Argentina’s securities regulator, the Comisión Nacional de Valores (CNV), has introduced a new regulatory framework for virtual asset service providers (VASPs) as of March 13. This new resolution, numbered 1058, is a significant move to enhance the compliance standards governing VASP operations, following the enactment of Law 27.739, which entrusted the CNV with the oversight of VASPs.

The comprehensive compliance requirements mandate VASPs to maintain detailed documentation, robust security plans, and specified reserve fund levels for each class of VASP. Furthermore, operators are required to provide disclosures regarding operational risks to enhance user awareness and protection, ensuring a more transparent ecosystem for customers.

In conjunction with these developments, the resolution revises the existing anti-money laundering and counter-terrorism financing (AML/TF) policies. These changes aim to align with the standards set by the Financial Action Task Force (FATF), reflecting a commitment to global regulatory norms.
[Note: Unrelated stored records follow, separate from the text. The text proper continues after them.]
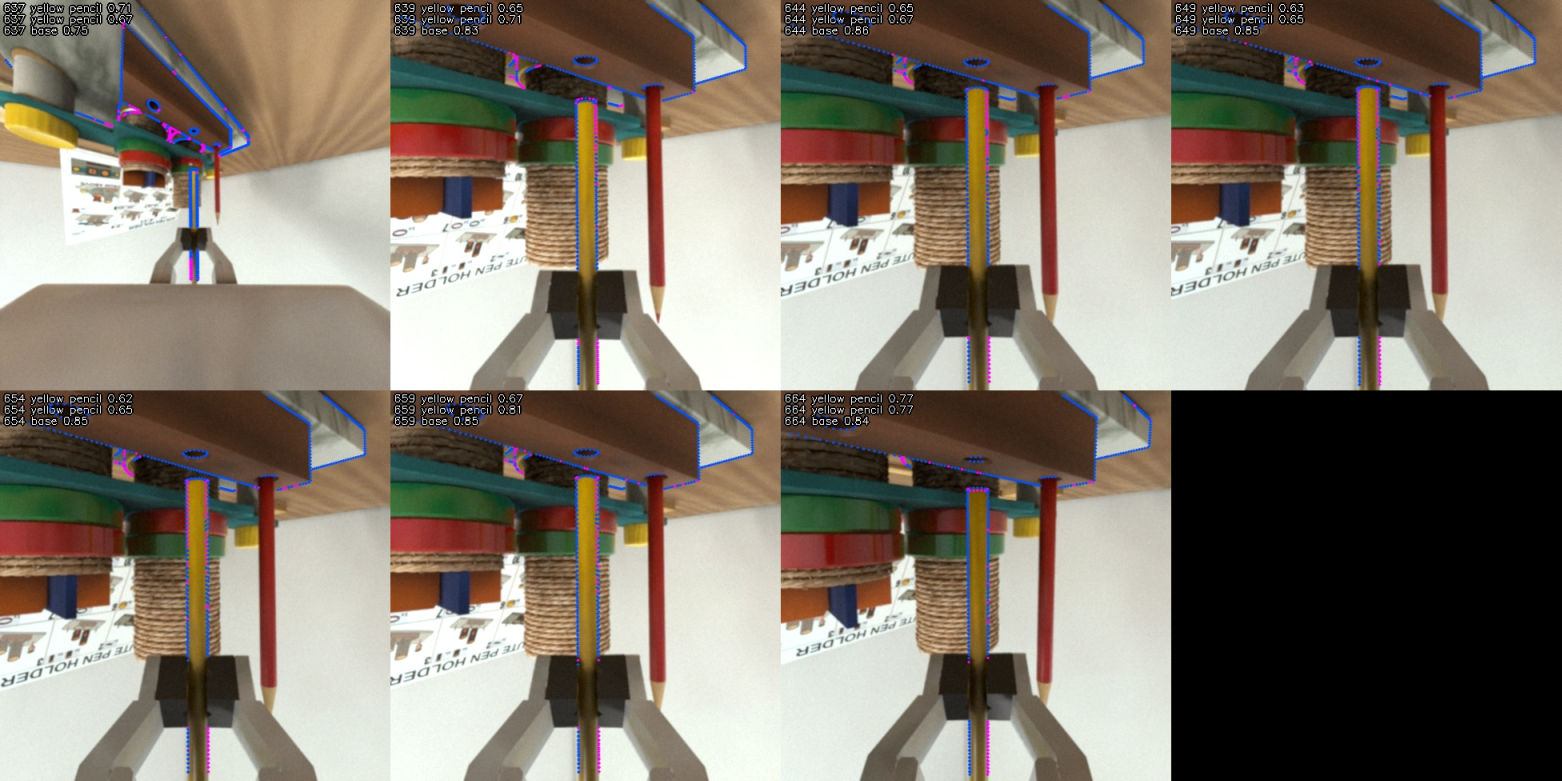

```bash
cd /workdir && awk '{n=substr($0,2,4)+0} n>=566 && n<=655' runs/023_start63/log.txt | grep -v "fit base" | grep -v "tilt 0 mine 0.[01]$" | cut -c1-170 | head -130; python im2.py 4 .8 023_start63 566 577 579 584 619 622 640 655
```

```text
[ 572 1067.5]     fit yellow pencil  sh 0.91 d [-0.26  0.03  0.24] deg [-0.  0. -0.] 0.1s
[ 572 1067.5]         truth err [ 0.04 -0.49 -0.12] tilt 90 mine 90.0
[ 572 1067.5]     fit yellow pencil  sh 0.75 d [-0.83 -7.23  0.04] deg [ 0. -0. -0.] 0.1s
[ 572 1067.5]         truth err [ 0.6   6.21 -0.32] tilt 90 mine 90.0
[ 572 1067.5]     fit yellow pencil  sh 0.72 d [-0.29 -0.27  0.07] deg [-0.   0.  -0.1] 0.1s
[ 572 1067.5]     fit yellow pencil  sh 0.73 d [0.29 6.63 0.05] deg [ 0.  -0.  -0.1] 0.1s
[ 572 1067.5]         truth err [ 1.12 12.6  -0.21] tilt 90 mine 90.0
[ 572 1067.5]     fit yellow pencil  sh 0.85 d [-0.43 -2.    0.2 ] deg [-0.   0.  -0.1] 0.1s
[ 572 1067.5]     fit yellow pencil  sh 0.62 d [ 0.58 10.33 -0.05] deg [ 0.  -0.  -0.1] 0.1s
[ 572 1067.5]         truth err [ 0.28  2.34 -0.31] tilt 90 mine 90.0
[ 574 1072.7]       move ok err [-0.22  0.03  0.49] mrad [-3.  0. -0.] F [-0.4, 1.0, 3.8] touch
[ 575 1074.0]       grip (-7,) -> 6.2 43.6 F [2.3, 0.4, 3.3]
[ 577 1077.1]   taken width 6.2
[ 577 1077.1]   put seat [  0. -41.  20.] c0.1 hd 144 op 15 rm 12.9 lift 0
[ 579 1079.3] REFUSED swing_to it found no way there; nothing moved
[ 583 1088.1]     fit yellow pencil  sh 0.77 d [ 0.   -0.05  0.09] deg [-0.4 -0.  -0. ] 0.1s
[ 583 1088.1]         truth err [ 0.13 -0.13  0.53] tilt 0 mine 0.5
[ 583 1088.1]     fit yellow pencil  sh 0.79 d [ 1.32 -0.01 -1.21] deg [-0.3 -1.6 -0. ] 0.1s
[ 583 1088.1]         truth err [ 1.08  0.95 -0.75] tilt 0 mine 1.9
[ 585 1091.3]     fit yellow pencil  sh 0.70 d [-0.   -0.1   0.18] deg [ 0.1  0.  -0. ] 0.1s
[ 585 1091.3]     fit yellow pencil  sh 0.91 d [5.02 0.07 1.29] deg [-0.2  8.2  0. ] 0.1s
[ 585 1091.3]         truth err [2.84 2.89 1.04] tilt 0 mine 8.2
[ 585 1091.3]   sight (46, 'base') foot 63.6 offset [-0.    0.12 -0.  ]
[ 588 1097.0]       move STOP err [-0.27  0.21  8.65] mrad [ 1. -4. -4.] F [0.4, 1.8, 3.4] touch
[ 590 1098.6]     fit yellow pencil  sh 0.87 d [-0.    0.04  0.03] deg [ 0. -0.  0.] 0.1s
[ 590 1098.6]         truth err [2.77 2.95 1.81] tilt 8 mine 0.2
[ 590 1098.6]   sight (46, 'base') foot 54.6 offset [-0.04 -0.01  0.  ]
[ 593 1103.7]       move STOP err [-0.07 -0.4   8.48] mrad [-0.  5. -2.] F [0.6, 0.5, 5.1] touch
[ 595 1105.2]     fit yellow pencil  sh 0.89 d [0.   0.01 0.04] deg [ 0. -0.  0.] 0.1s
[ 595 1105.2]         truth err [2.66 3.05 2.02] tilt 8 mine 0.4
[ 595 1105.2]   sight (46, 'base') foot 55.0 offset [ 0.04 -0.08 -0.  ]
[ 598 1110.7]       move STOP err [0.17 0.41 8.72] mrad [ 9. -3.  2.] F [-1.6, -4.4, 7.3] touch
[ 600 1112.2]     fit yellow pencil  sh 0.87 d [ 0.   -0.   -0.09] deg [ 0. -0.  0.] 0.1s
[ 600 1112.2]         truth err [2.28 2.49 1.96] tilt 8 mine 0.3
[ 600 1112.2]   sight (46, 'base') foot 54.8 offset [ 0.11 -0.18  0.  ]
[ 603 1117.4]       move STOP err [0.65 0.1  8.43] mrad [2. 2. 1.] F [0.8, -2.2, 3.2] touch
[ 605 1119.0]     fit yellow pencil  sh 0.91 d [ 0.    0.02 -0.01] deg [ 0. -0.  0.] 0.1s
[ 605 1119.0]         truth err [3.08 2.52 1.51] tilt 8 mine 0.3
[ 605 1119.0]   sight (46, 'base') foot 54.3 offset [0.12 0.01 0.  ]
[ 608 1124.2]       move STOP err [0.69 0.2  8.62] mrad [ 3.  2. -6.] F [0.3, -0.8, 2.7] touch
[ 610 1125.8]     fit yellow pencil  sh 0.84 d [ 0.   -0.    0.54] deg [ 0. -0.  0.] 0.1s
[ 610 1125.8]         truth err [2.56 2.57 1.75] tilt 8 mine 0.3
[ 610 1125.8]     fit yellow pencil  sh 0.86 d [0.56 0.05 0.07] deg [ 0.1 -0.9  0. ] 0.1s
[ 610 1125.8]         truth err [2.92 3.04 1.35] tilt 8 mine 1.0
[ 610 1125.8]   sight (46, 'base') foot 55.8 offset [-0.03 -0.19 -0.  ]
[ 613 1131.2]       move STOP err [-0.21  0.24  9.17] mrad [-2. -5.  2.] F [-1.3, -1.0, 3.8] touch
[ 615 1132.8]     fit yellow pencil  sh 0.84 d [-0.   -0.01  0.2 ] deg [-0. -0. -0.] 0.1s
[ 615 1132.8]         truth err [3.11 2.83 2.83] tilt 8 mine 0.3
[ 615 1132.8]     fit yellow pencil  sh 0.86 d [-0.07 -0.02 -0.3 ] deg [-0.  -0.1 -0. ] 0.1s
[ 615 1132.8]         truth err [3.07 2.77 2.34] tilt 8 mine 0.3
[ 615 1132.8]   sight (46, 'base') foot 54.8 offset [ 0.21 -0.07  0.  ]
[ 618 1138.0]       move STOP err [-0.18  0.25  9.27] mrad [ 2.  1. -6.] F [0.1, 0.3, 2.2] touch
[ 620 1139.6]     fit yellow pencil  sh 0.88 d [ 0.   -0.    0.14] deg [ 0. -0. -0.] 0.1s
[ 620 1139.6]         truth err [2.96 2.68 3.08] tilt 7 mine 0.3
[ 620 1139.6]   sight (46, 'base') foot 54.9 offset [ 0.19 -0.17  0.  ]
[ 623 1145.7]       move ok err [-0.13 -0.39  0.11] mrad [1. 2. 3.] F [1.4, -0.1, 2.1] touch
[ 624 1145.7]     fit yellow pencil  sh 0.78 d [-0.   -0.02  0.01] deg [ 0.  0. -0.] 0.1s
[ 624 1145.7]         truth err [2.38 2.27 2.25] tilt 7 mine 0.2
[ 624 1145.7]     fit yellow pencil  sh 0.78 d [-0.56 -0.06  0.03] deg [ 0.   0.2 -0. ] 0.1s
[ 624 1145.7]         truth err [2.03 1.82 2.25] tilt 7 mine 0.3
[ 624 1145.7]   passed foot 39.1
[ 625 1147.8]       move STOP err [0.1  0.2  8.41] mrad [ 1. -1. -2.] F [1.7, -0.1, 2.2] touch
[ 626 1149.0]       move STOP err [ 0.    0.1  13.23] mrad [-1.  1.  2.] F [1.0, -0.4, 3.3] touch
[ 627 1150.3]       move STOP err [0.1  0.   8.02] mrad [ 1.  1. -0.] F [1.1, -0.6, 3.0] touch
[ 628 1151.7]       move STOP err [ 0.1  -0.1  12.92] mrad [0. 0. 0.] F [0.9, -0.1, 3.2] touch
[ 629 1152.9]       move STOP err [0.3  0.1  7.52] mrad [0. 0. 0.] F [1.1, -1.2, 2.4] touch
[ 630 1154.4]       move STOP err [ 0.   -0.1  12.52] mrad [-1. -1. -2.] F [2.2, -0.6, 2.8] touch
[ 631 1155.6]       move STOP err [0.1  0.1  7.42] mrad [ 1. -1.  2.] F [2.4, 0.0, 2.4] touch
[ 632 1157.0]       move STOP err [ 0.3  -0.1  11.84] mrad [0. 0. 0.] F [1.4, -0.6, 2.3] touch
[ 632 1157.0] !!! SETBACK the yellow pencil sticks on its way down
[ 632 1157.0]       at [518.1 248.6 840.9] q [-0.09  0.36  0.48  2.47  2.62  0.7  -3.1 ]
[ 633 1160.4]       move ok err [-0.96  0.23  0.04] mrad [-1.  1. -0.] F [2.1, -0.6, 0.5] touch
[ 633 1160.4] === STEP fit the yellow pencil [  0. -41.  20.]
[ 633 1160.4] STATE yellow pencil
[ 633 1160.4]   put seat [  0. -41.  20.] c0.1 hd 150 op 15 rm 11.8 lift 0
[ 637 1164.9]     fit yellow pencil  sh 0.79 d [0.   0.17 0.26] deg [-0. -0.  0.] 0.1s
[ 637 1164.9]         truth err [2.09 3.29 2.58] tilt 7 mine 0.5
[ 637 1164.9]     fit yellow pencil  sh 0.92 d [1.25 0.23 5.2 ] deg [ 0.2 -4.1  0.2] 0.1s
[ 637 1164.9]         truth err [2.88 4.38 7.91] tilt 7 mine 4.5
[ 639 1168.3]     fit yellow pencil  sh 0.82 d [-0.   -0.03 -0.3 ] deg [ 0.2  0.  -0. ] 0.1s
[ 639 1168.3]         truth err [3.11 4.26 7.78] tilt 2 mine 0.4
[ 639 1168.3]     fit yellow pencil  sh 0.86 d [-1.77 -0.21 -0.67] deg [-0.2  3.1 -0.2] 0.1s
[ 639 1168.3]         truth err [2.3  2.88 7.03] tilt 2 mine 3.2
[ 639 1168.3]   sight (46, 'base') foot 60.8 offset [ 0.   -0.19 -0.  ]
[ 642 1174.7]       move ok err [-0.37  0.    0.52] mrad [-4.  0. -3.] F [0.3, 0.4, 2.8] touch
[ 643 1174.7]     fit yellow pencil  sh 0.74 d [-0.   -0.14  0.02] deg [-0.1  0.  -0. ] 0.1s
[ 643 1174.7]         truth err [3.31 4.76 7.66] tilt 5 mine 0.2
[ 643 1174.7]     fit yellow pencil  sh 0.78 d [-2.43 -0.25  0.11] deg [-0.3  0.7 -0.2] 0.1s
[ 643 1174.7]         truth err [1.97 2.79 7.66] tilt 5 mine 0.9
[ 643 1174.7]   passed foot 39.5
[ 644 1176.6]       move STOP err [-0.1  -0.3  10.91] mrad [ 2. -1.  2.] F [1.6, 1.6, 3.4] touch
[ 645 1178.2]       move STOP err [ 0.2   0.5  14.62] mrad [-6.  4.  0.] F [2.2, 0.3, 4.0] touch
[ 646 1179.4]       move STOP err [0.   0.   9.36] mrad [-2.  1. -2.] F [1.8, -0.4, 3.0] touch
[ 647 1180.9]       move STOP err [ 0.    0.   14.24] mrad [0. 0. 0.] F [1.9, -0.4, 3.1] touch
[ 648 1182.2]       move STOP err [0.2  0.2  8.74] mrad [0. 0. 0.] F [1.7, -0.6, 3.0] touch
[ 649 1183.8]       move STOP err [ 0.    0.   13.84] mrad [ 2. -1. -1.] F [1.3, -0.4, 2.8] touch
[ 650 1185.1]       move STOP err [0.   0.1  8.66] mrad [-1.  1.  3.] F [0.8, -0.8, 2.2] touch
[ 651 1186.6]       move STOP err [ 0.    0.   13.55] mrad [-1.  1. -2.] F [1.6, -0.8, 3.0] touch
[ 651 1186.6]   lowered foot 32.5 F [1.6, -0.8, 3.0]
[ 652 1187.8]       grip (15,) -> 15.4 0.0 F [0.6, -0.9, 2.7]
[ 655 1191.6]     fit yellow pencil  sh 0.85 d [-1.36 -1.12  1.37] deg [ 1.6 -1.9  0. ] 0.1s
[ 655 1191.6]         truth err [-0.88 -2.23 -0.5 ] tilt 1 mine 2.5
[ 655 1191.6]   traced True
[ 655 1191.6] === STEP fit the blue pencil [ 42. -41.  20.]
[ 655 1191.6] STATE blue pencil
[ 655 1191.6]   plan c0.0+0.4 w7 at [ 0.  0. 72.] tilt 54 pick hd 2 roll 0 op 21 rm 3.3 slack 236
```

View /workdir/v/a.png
A key aspect of the new resolution is the asset segregation requirement, which mandates that customer funds be kept separate from those of the exchange. This measure is designed to protect customers from potential crises akin to the FTX collapse. Notably, while Brazil considered a similar provision, it did not pass due to concerns about inhibiting industry innovation.
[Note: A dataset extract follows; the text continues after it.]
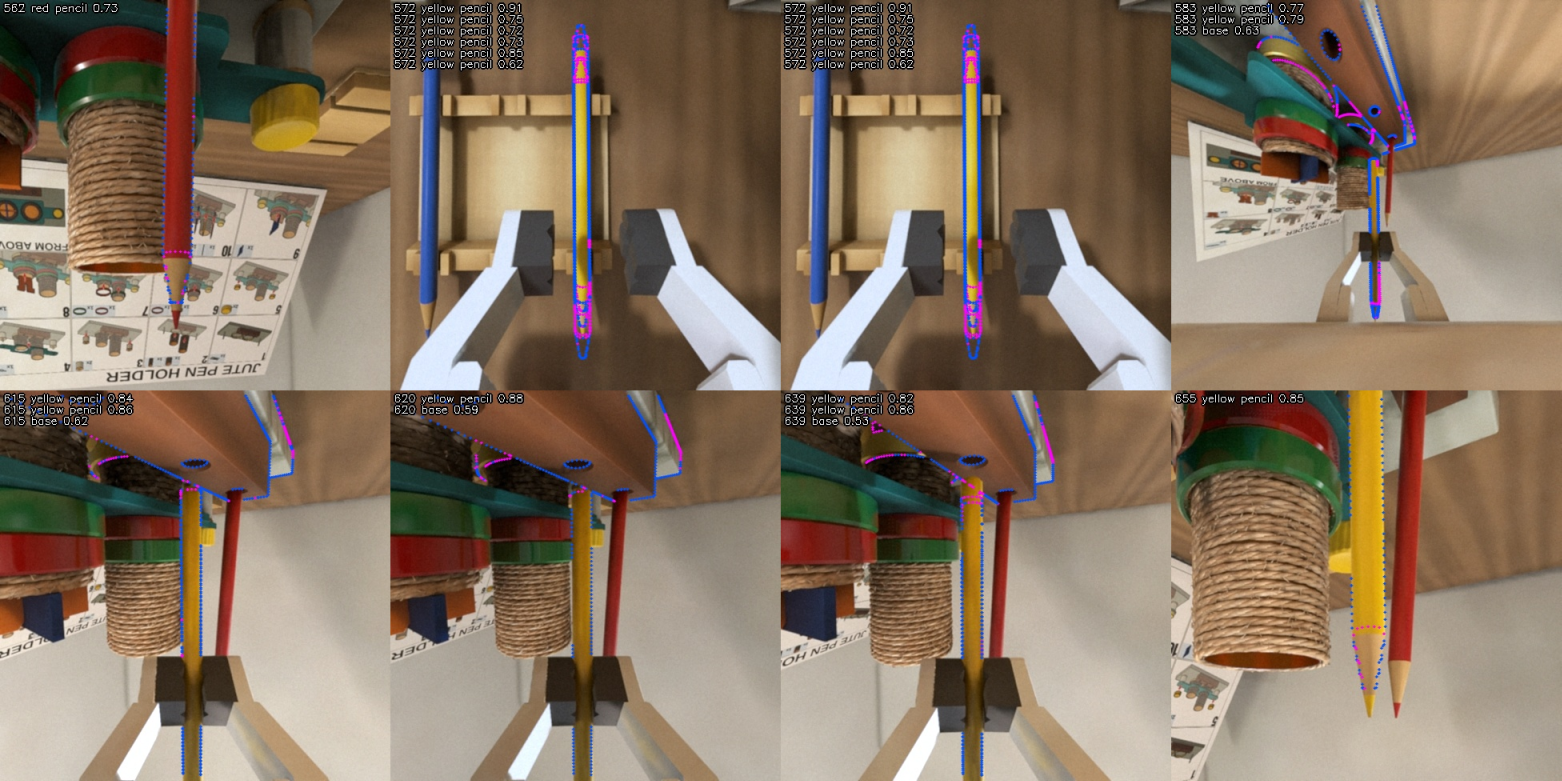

The CNV actively collaborated with stakeholders in the cryptocurrency sector to shape the newly introduced regulations. Roberto Silva, President of the CNV, emphasized their dedication to crafting effective regulations that adhere to legal standards while fostering innovation without imposing unnecessary burdens on the industry. However, criticism has emerged regarding the lack of clarity on tax implications for digital assets, suggesting an inequitable treatment compared to conventional investments.

The new VASP regulations will come into effect on December 31, 2025, requiring all VASPs operating in Argentina to comply with these updated standards by that date, thus paving the way for a more regulated and secure virtual asset environment.

The introduction of regulation 1058 by Argentina’s CNV marks a significant advancement in the oversight of virtual asset service providers. This comprehensive framework aims to enhance compliance, improve user protection, and align with international standards while addressing industry concerns. The asset segregation requirement is a noteworthy addition to safeguard customer funds, although criticisms regarding tax regulations highlight ongoing challenges. As the implementation date approaches, VASPs in Argentina must prepare to adapt to these new structures to continue operating in a regulated environment, reflecting a broader trend towards increased scrutiny and governance in the cryptocurrency space.